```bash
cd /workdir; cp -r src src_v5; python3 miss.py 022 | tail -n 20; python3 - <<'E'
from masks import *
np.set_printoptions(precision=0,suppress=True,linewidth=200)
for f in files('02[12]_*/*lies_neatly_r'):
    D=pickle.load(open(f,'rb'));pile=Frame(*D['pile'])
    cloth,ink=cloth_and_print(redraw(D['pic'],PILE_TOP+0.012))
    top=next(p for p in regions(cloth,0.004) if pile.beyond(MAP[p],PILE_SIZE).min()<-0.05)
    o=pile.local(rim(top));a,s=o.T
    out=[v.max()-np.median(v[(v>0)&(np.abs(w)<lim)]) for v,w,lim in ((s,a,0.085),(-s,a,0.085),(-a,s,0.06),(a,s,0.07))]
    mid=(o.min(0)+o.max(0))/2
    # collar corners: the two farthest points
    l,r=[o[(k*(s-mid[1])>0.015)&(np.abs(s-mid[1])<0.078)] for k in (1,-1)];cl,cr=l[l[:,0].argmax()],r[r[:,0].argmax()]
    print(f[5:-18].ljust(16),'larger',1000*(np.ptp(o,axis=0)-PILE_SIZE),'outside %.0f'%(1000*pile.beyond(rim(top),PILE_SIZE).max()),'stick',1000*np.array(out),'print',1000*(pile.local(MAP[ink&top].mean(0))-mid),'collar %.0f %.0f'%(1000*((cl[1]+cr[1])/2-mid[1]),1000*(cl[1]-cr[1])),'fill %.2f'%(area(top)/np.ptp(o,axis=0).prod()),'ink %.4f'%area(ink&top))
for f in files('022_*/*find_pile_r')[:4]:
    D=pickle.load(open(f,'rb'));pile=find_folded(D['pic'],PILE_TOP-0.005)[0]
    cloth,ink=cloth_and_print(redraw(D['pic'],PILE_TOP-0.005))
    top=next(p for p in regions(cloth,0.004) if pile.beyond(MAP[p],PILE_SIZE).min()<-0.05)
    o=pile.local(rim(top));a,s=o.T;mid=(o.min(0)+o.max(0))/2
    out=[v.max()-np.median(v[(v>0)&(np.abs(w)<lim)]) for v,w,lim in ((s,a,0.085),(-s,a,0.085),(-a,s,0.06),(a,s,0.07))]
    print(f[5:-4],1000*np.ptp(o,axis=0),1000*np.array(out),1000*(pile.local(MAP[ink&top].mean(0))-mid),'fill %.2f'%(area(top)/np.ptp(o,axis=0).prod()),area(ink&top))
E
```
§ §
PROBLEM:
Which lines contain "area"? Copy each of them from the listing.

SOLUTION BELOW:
    print(f[5:-18].ljust(16),'larger',1000*(np.ptp(o,axis=0)-PILE_SIZE),'outside %.0f'%(1000*pile.beyond(rim(top),PILE_SIZE).max()),'stick',1000*np.array(out),'print',1000*(pile.local(MAP[ink&top].mean(0))-mid),'collar %.0f %.0f'%(1000*((cl[1]+cr[1])/2-mid[1]),1000*(cl[1]-cr[1])),'fill %.2f'%(area(top)/np.ptp(o,axis=0).prod()),'ink %.4f'%area(ink&top))
    print(f[5:-4],1000*np.ptp(o,axis=0),1000*np.array(out),1000*(pile.local(MAP[ink&top].mean(0))-mid),'fill %.2f'%(area(top)/np.ptp(o,axis=0).prod()),area(ink&top))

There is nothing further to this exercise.